Todavía puedo ir al campo. El contacto con la naturaleza me hace bien, me despeja la cabeza y me ayuda a sentirme vivo. Lo malo es que me hace poseedor de una comprensión mucho más global de lo que pasa en el mundo, como si, durante unos segundos, fuese capaz de entenderlo todo, lo humano y lo divino, lo astral y lo terrenal. Debe ser por el estado de paz en que coloca nuestros sentidos y por la magia tan especial que tiene ese silencio tan profundo que se produce en el campo. Con el mar sucede lo mismo pero al mar no creo que pueda ir porque me han dicho que me puedo bañar pero muy poco tiempo y con mucho cuidado, así que supongo que tendré que ir haciéndome a la idea de que nunca más disfrutaré del mar. Me da mucha pena, sobre todo porque no recuerdo cuándo fue la última vez que estuve.
Esa comprensión global del mundo que nos regala la naturaleza tiene que ver, me parece a mí, con el hecho de que nos conecta con nosotros mismos. Nos sensibiliza de arriba a abajo y nos hace conscientes de nuestra ínfima existencia en un mundo gigantesco. Claro que luego ya es nuestra imaginación la que se encarga del resto y se ocupa de poner nombres y apellidos a las cosas que sentimos pero, básicamente, no es más que eso: nos damos cuenta de lo pequeños que somos.

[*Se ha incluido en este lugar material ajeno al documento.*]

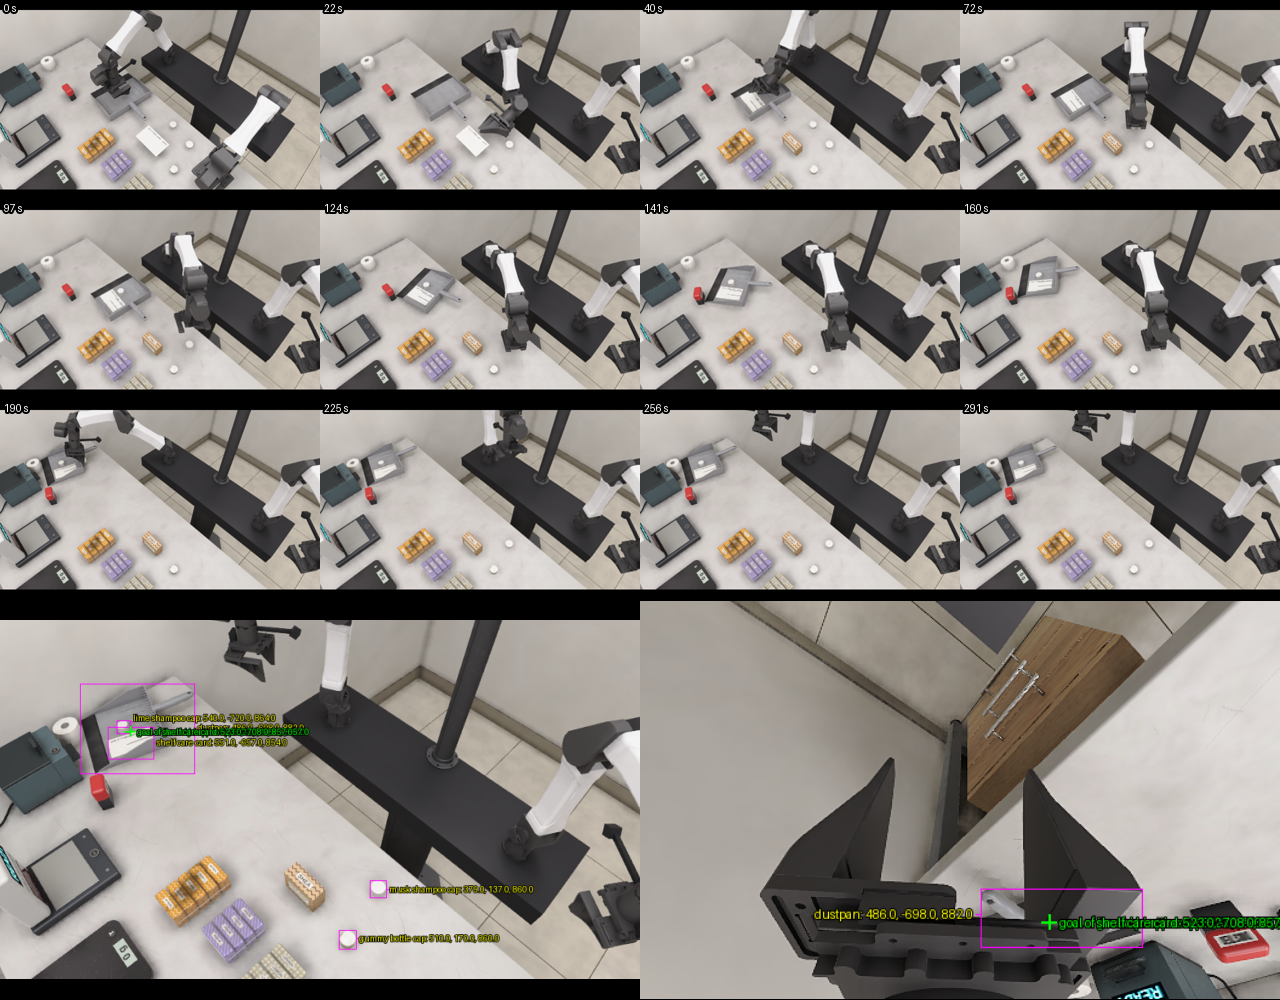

Naturalmente siendo tan pequeños todo se relativiza, por eso los problemas nos importan menos o, mejor dicho, parecen menos importantes de lo que son en realidad. En general tendemos a magnificar lo que nos pasa por esa tendencia absurda de situarnos en el centro del universo pero la verdad es que casi todo lo que nos agobia podría ser cambiado con un poco de voluntad, algo de trabajo y una pizca de suerte. Luego están los problemas realmente graves con los que poco se puede hacer. Como mucho terminar de aceptarlos y elegir con cuidado cuales son nuestros verdaderos enemigos para luchar empleando la fuerza precisa en el lugar correcto.
Hace unos días, caminando con mi chica por el campo de olivos, me invadió una extraña paz y le dije que era feliz. Ante su extrañeza inicial le hice ver que vivíamos juntos, sin necesidad de trabajar, con mucho tiempo para convivir, conocernos a la perfección y gozarnos mutuamente, con mucho tiempo, además, para desarrollar nuestras aficiones y disfrutar de la música o del silencio, comiendo cosas ricas todos los días y sin más preocupaciones que la salud. Visto así no está tan mal. Fueron los olivos, la naturaleza misma, la encargada de hacerme llegar un sentimiento tan positivo. En aquel momento me sentí relajado y pleno, tranquilo y en paz.
Incluso, por unos instantes, me olvidé de que tenía cáncer. Claro que no fue más que una ilusión momentánea, una visión parcial del mundo producto de la euforia del momento, pero ambos sentimos esa euforia y pudimos comprobar que había mucha verdad en ella.
La verdad que te susurra la naturaleza siempre que la sepas escuchar y estés dispuesto a ello.